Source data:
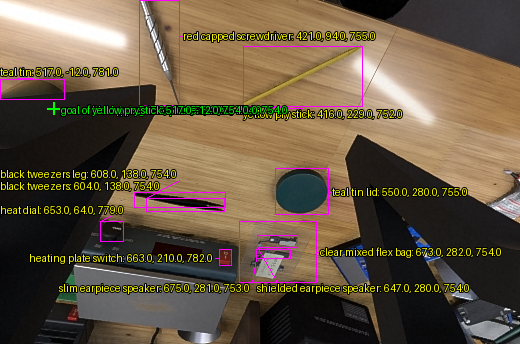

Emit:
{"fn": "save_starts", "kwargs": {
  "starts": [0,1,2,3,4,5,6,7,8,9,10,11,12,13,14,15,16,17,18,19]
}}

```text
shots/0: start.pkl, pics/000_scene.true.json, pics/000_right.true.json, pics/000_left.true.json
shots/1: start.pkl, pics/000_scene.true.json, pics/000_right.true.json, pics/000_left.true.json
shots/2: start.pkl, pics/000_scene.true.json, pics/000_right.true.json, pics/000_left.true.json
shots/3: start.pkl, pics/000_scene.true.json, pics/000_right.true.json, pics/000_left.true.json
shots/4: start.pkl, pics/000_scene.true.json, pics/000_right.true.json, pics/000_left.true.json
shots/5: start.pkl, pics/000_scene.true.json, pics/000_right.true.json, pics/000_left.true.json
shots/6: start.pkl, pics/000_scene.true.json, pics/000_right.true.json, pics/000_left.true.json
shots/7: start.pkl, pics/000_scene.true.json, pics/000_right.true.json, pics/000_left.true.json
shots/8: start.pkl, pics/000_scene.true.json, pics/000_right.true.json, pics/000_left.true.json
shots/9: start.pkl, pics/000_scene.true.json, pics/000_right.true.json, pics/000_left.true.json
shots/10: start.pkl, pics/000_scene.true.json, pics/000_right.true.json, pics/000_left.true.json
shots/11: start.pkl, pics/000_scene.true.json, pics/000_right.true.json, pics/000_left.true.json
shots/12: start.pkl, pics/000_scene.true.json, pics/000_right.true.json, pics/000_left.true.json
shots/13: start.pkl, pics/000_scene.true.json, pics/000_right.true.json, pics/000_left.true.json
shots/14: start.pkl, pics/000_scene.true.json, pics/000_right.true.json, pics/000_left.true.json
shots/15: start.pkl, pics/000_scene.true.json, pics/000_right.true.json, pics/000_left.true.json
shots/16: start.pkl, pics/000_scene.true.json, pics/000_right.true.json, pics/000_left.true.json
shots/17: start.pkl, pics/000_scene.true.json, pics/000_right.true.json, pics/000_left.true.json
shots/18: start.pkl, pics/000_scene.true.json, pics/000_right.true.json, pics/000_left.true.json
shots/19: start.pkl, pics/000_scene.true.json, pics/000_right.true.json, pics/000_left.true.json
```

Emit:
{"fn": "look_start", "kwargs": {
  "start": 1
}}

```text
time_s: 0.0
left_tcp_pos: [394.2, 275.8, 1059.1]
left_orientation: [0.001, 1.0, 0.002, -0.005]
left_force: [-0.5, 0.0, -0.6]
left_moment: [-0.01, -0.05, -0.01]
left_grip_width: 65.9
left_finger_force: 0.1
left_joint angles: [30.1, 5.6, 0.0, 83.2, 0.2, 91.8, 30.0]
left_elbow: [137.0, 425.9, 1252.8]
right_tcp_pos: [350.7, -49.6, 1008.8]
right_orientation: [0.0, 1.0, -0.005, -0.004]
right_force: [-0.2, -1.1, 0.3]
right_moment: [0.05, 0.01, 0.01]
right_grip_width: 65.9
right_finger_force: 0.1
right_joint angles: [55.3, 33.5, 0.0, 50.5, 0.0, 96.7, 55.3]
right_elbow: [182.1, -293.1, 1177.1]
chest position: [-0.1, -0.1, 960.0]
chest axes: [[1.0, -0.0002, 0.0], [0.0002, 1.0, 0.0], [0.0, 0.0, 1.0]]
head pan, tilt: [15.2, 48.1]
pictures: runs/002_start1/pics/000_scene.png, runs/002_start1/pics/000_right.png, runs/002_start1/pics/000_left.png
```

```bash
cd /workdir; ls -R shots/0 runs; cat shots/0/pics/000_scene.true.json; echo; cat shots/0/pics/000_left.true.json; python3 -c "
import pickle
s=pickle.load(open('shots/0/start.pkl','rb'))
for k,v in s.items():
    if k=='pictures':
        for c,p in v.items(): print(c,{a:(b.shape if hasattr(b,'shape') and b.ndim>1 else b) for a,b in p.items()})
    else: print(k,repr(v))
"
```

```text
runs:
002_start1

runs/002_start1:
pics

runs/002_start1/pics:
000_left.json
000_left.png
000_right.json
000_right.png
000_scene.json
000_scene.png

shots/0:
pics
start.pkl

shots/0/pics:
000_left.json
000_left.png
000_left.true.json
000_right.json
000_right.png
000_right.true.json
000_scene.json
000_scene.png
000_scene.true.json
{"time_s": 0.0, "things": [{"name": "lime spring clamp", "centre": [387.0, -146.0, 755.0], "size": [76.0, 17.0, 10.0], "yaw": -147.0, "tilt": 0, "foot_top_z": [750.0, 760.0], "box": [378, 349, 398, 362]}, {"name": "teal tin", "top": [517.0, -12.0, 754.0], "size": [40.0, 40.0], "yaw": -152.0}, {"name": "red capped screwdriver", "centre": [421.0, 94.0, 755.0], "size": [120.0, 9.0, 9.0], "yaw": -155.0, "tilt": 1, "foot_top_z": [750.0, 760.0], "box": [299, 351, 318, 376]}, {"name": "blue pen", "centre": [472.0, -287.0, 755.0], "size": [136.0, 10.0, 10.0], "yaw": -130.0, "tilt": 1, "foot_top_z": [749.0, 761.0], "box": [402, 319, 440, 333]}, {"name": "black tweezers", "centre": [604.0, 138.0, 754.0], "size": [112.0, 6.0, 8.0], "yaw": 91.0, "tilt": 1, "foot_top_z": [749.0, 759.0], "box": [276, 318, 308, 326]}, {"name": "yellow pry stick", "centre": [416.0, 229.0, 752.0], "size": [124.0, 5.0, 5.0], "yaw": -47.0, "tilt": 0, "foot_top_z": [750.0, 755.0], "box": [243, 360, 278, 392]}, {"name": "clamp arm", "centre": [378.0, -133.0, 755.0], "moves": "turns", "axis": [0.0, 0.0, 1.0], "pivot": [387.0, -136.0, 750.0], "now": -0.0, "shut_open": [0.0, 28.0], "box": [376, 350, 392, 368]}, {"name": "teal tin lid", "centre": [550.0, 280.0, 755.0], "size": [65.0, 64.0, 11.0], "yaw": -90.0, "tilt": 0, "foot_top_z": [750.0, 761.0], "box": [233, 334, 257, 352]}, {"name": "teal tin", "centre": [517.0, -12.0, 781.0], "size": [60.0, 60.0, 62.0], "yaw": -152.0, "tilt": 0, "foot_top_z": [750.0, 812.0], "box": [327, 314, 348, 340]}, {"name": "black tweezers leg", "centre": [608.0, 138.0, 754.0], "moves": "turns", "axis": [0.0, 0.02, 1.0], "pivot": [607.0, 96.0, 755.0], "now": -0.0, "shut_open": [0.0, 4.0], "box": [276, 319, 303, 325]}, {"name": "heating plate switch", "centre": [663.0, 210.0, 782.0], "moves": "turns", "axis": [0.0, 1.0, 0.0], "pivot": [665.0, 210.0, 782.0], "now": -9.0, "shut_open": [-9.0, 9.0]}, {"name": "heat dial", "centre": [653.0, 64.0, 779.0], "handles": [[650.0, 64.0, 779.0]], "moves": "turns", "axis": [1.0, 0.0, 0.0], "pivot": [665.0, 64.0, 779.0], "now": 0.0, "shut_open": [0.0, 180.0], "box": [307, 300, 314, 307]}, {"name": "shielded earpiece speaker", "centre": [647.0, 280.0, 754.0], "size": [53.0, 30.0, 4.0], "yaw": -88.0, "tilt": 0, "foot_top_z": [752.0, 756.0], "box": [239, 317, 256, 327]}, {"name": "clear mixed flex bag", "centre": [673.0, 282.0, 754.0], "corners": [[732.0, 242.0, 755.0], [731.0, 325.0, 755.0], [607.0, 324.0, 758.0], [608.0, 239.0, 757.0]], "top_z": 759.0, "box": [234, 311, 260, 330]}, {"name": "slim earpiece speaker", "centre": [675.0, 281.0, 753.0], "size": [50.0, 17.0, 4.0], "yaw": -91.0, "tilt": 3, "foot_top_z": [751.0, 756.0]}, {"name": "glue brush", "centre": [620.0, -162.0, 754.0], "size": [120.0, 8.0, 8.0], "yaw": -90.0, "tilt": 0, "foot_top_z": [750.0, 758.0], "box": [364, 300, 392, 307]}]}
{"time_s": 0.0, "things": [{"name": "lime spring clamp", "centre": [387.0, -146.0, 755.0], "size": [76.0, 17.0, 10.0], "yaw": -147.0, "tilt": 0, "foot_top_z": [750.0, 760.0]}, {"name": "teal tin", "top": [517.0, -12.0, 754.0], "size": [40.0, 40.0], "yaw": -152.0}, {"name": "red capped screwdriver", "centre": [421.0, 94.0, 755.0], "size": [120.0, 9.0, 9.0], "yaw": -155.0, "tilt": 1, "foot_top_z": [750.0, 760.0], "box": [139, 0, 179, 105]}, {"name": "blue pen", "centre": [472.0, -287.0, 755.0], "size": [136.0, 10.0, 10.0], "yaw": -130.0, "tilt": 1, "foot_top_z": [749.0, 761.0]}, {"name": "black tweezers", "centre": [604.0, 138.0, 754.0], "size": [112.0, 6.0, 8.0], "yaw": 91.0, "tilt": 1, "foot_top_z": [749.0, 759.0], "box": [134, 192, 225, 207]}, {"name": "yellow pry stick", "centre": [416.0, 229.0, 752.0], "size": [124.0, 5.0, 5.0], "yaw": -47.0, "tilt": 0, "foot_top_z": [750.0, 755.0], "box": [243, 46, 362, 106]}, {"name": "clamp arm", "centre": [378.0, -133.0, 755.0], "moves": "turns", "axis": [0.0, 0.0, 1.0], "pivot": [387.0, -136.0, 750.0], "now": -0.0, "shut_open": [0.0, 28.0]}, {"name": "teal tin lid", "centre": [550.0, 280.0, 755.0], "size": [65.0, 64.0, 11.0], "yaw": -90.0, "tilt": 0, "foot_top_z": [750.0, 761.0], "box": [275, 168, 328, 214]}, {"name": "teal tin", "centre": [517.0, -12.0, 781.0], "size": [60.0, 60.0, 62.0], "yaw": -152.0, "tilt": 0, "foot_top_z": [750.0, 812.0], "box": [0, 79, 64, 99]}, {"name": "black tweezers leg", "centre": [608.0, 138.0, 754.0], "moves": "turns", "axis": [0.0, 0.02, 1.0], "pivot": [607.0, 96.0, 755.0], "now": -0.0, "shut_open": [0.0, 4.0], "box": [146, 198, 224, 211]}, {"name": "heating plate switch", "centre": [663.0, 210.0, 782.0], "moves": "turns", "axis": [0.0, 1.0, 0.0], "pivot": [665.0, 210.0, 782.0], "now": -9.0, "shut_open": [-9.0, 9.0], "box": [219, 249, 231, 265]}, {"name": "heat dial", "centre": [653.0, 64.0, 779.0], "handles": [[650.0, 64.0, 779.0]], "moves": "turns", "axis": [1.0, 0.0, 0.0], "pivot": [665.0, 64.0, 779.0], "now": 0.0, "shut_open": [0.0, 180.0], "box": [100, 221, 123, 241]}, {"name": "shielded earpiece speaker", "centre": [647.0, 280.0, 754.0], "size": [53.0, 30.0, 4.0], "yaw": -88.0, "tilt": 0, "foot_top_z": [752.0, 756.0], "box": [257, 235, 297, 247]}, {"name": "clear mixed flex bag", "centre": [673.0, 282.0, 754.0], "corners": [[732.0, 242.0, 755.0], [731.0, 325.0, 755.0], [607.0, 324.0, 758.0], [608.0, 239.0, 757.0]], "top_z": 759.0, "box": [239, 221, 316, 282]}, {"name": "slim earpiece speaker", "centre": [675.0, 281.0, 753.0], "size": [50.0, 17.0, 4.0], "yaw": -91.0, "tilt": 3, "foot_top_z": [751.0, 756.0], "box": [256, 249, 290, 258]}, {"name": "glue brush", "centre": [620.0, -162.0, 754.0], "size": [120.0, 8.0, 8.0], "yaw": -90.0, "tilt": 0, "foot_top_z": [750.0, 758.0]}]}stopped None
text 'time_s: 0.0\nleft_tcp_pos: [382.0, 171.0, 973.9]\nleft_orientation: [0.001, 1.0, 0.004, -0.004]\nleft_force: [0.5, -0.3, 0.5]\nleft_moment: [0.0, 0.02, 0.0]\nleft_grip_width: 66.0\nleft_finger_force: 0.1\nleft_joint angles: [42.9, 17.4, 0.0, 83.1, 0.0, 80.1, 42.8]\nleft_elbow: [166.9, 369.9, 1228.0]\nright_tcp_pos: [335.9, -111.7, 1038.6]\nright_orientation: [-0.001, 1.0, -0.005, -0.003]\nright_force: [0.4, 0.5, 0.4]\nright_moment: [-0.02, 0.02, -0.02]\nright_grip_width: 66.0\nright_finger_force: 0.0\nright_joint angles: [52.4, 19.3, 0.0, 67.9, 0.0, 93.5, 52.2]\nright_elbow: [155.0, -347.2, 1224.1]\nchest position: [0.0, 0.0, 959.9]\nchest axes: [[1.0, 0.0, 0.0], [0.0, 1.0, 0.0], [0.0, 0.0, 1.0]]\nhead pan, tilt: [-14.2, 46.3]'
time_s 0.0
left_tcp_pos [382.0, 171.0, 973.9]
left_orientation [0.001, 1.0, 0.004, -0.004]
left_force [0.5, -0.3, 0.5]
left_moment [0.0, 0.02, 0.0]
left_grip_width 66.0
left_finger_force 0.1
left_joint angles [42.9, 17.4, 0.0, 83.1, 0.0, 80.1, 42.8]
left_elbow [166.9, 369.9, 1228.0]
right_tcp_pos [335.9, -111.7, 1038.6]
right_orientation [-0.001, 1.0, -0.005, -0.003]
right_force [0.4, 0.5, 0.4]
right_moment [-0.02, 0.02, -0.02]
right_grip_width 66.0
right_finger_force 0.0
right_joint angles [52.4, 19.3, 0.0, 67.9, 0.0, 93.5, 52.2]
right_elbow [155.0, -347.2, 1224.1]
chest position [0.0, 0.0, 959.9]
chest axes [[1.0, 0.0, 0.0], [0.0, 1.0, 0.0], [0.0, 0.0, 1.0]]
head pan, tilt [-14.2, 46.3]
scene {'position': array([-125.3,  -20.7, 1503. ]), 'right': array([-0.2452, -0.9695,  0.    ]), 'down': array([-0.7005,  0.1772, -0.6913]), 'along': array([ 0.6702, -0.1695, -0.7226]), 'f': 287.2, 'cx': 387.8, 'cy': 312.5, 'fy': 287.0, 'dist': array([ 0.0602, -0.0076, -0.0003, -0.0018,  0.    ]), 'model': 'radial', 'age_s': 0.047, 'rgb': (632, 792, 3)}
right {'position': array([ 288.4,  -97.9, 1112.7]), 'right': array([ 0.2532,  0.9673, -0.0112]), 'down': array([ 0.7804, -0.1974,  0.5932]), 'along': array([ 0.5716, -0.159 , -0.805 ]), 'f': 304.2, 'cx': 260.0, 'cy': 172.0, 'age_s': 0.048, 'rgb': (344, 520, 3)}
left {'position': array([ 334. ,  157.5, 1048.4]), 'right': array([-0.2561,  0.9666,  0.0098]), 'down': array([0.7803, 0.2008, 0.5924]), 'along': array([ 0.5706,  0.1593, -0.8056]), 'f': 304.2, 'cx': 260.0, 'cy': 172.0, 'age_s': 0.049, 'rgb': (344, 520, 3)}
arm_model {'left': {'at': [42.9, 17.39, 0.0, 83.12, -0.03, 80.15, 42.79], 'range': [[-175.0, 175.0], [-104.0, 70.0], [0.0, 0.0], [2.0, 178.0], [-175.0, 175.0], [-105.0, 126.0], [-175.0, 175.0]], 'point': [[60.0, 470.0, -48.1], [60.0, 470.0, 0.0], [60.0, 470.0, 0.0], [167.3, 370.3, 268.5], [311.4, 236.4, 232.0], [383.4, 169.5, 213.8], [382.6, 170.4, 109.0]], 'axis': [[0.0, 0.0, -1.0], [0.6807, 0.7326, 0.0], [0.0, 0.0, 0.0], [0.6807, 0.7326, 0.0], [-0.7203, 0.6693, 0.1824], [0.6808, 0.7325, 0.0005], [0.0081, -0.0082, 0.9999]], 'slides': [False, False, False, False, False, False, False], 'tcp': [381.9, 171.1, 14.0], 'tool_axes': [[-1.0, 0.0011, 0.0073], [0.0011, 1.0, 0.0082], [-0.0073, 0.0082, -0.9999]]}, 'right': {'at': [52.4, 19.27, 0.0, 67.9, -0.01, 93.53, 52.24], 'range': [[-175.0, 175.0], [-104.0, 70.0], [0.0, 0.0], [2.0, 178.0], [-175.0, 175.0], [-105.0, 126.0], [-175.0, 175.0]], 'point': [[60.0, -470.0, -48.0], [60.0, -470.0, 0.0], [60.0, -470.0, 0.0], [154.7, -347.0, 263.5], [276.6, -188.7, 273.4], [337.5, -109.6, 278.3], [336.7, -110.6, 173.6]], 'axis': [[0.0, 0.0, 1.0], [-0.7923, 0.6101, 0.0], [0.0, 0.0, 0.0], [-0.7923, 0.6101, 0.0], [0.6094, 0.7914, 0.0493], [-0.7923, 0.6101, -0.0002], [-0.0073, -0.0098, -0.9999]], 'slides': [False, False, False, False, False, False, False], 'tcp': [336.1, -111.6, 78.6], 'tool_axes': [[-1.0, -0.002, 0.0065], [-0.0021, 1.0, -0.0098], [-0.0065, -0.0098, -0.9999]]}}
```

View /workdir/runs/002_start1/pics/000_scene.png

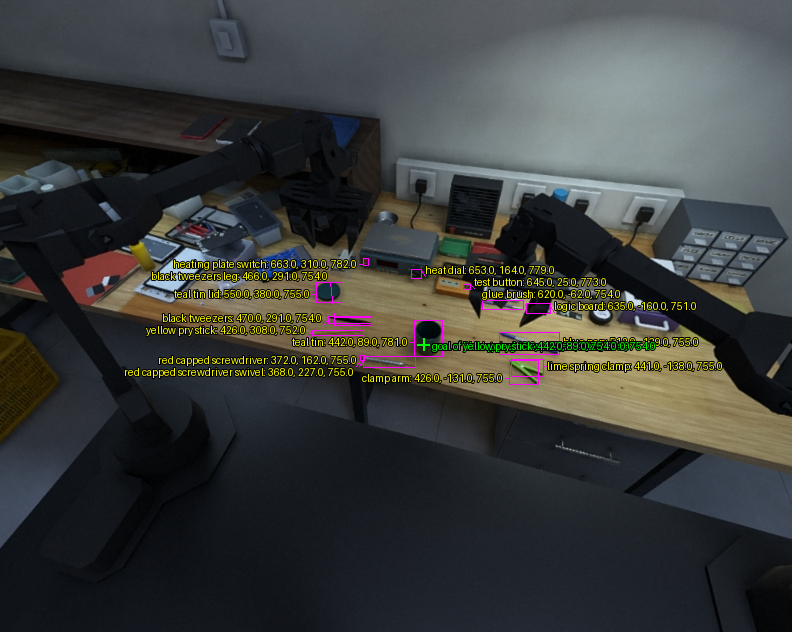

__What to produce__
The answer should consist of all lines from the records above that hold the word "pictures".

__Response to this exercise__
pictures: runs/002_start1/pics/000_scene.png, runs/002_start1/pics/000_right.png, runs/002_start1/pics/000_left.png
    if k=='pictures':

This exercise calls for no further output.